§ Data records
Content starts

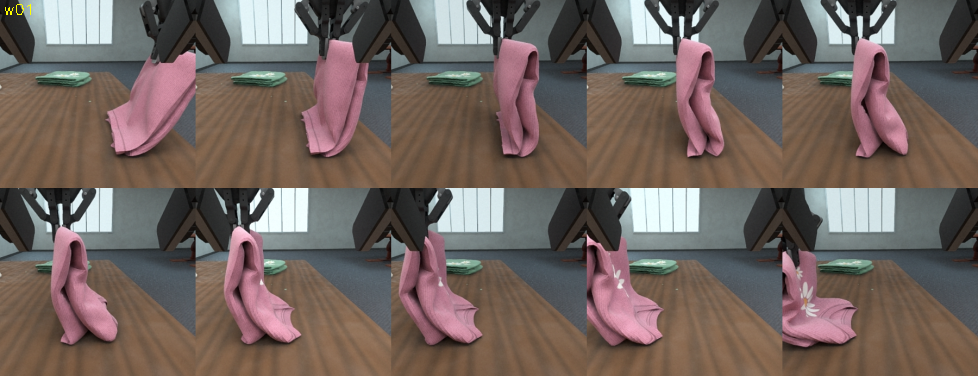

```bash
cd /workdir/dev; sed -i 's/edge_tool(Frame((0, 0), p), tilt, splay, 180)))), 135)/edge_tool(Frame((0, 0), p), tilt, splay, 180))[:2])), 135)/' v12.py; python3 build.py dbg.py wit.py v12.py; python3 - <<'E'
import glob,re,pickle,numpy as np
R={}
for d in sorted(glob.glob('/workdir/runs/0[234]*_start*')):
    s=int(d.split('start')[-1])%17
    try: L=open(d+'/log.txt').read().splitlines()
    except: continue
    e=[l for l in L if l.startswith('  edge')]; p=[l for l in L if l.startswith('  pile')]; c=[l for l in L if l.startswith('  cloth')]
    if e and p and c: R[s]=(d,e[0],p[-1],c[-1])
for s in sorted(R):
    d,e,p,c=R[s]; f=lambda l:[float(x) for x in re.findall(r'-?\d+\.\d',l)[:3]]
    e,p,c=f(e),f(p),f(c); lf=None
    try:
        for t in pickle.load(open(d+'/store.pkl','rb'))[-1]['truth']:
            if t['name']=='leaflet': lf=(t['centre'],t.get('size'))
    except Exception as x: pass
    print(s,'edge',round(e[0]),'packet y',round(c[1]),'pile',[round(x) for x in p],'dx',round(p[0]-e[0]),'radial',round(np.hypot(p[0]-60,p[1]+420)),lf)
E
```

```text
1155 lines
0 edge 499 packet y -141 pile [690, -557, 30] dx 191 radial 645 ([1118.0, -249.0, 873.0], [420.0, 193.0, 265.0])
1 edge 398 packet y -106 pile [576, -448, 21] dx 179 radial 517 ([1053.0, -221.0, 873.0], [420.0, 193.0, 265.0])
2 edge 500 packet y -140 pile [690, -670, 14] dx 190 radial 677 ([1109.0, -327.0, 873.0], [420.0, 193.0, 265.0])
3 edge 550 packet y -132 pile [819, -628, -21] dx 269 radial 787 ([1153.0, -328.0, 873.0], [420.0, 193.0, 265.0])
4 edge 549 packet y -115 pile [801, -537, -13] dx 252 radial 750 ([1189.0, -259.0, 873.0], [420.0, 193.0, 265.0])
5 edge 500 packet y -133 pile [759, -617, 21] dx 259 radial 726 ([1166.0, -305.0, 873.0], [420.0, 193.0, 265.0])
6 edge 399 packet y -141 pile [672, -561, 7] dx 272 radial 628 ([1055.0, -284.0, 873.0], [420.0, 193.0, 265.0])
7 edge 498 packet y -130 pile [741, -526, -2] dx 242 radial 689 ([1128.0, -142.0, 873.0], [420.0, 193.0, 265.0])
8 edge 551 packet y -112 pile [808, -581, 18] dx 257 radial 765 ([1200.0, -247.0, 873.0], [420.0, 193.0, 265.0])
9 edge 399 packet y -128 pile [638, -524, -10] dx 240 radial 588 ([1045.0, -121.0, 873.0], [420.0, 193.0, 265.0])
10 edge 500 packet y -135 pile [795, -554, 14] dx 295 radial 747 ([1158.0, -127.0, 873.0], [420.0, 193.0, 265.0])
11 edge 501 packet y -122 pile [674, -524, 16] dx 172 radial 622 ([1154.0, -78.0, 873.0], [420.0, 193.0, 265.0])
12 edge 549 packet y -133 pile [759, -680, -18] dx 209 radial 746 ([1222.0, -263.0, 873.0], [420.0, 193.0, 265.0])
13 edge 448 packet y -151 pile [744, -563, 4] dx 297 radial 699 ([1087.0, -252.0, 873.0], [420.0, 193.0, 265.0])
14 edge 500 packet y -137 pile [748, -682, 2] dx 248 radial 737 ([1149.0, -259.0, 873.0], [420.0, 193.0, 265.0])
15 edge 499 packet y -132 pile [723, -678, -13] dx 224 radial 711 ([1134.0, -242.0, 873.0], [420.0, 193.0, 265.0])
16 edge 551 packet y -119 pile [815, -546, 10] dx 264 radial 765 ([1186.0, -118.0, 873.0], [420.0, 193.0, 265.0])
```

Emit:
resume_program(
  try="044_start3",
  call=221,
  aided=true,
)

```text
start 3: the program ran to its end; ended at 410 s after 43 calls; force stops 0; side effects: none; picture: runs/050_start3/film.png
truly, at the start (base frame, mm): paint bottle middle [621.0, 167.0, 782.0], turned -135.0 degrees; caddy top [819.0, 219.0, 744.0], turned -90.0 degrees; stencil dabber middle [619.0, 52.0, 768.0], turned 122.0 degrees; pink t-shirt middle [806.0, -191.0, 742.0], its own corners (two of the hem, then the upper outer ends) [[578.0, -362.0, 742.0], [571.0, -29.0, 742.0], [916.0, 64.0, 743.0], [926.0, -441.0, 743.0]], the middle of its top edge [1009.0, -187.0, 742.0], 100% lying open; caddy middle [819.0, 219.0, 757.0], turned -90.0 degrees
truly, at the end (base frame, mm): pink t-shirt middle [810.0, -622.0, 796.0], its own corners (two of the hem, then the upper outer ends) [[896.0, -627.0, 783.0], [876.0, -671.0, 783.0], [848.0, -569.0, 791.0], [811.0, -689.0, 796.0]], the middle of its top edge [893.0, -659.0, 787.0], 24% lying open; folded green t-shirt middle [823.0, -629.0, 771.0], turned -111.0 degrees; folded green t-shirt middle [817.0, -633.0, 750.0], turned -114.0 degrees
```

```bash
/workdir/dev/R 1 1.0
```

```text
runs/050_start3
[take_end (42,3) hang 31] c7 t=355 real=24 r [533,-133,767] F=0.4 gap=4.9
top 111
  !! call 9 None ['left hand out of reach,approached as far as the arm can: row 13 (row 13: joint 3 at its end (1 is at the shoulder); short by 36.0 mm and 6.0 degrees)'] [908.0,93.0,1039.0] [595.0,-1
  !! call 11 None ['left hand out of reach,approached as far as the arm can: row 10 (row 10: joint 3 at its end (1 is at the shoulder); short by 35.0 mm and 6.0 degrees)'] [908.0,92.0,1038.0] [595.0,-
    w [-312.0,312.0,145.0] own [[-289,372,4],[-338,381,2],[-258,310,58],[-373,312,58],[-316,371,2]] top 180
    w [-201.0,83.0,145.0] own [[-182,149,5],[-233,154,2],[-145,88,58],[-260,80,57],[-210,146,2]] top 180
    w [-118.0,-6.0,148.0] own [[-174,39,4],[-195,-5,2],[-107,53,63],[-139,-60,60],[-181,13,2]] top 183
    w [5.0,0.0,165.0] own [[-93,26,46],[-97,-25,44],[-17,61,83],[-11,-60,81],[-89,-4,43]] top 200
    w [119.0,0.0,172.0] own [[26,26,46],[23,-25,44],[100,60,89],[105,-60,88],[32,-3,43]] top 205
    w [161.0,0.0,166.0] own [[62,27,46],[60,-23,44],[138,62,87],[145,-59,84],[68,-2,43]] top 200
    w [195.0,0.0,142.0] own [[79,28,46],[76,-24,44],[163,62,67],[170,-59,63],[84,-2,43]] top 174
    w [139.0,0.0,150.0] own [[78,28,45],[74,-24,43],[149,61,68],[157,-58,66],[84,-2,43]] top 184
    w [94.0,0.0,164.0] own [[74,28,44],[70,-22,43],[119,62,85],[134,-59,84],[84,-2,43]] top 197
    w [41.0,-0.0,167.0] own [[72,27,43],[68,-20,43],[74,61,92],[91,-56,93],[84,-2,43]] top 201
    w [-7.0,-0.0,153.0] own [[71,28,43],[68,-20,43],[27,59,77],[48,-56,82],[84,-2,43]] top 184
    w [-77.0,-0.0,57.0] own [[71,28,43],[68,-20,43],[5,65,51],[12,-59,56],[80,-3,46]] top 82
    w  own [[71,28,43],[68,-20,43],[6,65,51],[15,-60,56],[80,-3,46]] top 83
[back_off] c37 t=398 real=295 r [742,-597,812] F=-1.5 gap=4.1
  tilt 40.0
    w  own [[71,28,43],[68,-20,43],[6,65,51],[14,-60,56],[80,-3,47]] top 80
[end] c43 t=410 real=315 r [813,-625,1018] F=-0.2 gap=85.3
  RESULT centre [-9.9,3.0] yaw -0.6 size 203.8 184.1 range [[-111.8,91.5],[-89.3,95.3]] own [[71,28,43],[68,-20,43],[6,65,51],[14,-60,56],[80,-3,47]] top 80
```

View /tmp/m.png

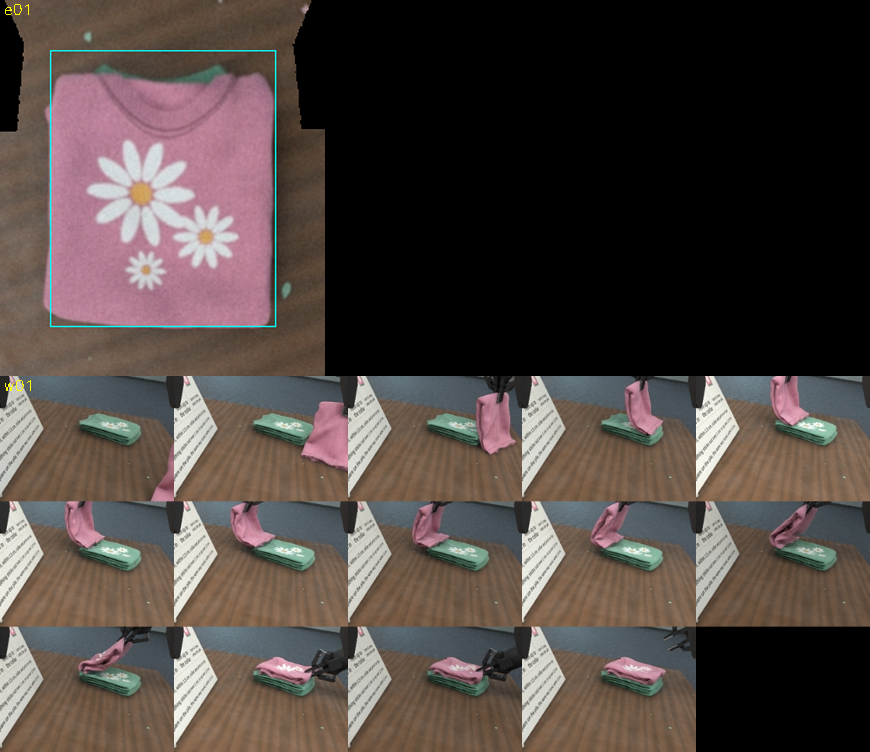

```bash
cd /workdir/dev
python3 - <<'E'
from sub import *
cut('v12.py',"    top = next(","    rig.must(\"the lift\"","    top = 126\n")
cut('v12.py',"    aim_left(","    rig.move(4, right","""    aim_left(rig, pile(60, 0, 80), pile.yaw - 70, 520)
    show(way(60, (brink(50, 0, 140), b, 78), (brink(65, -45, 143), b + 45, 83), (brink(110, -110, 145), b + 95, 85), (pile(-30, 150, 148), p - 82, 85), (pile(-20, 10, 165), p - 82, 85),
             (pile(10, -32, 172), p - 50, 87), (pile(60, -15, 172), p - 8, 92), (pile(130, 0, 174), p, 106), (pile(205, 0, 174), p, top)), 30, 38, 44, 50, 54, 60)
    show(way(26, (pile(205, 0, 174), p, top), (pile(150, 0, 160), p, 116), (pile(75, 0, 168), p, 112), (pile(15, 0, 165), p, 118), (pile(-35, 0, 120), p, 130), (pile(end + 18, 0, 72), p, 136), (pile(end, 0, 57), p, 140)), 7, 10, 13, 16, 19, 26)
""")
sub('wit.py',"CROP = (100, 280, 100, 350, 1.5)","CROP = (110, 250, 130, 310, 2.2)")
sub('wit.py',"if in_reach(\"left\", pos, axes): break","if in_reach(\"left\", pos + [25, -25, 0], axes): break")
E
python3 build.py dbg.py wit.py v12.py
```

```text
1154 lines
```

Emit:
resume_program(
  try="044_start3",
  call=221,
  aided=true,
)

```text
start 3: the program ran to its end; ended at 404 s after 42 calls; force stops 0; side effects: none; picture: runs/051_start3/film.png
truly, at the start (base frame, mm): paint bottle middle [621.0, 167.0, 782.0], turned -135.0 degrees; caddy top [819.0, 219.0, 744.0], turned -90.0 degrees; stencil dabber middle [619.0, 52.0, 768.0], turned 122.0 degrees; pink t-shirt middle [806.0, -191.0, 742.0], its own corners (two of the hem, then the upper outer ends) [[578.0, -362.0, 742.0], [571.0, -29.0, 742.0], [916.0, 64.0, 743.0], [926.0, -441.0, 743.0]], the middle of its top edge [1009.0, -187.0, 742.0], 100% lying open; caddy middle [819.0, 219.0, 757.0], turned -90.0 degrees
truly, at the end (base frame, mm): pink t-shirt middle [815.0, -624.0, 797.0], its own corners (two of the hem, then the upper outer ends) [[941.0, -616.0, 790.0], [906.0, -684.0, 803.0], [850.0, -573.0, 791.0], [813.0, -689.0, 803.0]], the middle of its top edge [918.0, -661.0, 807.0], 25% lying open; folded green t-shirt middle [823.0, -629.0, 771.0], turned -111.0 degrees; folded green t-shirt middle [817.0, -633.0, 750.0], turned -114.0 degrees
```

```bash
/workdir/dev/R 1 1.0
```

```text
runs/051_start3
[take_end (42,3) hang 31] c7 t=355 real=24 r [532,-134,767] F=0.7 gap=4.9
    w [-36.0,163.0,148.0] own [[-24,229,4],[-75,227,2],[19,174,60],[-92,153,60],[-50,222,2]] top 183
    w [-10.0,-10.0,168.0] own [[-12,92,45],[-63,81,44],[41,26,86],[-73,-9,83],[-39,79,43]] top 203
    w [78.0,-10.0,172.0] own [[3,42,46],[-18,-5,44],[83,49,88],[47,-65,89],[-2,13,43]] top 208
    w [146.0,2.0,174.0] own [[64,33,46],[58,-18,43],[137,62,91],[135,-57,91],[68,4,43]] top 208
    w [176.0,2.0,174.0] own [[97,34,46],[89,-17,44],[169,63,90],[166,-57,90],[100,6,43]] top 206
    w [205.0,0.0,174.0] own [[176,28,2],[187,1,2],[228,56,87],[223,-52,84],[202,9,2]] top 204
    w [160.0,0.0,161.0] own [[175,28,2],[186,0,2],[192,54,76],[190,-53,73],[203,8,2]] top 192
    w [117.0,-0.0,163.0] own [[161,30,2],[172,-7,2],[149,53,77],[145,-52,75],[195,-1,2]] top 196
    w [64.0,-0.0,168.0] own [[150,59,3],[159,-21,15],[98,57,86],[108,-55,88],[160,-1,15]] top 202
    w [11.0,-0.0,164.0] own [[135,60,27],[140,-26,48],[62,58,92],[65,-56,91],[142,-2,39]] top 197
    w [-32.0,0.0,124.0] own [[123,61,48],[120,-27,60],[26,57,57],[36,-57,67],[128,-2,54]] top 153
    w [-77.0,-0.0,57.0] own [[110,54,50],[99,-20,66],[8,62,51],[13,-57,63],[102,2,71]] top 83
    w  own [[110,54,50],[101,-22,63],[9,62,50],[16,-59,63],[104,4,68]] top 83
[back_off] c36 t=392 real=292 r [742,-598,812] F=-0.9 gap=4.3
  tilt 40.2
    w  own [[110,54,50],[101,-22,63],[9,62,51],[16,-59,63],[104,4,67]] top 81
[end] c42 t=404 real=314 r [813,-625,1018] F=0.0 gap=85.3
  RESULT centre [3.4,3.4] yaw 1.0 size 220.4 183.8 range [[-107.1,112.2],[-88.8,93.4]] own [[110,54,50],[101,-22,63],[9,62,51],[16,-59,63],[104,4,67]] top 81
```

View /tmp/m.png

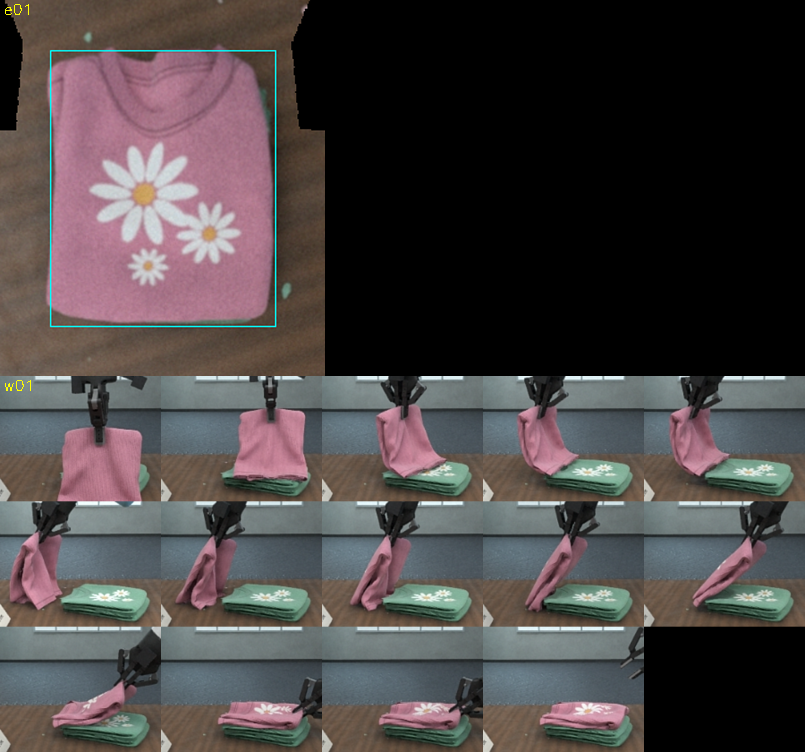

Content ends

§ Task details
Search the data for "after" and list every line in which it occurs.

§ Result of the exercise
start 3: the program ran to its end; ended at 410 s after 43 calls; force stops 0; side effects: none; picture: runs/050_start3/film.png
start 3: the program ran to its end; ended at 404 s after 42 calls; force stops 0; side effects: none; picture: runs/051_start3/film.png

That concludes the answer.